I think what struck me most about the Egyptian and renaissance art was its connection to the reality of the transcendent, and the fact that it whisked me away into eons of time, and culture. It has stood the test, because it meant something; it brought me outside of myself, and made me look elsewhere. The irony of the situation was that I’d be more comfortable with Morris’ stuff hanging in my living room than Raphael, but only because his colors would match well with the décor, not because it translated me into another world, even the world he painted in.

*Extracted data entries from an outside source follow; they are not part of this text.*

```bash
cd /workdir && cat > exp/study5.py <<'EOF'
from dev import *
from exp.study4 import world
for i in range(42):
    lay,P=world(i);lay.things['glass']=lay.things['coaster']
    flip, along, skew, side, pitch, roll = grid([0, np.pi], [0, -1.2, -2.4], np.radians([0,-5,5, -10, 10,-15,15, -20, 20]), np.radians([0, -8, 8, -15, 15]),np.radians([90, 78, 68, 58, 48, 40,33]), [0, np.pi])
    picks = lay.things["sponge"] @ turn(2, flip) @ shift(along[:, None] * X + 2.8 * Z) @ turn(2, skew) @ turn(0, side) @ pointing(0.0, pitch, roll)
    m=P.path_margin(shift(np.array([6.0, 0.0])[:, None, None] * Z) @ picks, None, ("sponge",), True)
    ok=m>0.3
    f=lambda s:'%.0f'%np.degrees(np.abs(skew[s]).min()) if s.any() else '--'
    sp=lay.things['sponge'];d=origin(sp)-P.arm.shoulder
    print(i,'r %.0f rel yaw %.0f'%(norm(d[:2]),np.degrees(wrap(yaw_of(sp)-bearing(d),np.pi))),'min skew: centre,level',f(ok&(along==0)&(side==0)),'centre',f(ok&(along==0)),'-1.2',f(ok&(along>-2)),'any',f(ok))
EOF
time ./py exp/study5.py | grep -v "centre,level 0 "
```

Then is realism the only art we can attach meaning to? No, not at all! As a matter of fact, if there is no authorial meaning then its medium will not matter. The abstract can communicate meaning, as well or better than a photograph, if meaning is a reality. I believe that meaning can be communicated in diverse ways, with diverse understanding. Is relativism destroying great art and producing pop art sold to the masses, or elite art, only understood by the initiated? If art is no longer a symbol by which we understand culture and reality, has it given way to the “Guerillas of art” (a term Oliver Stone coined in reference to writer/directors), the new evangelists of our times? Is it possible that the fine arts have succumbed to relativistic Gnosticism (or pop madness), paving the way for the artist of the screenplay to direct our cultural symbols through the lens of a camera?
Maybe it was all just bad coffee? After all, Renaissance art doesn’t impress me either. It’s just a bunch of Europeans creating gods in their own dead, white images. I know this is really just the beginning of a discussion without any real answers. Maybe there is no answer to the question of transcendence in art. However, I do believe that there is a standard of beauty that drives us to image it, even when our weak attempts fall short. Art should strive for this transcendence, moving beyond our whole into another dimension. If meaning is created in the mind of the interpreter then the artist is dead, and its meaning is sucked like light into a black hole back into itself, reflecting the glory of its maker, and she is you!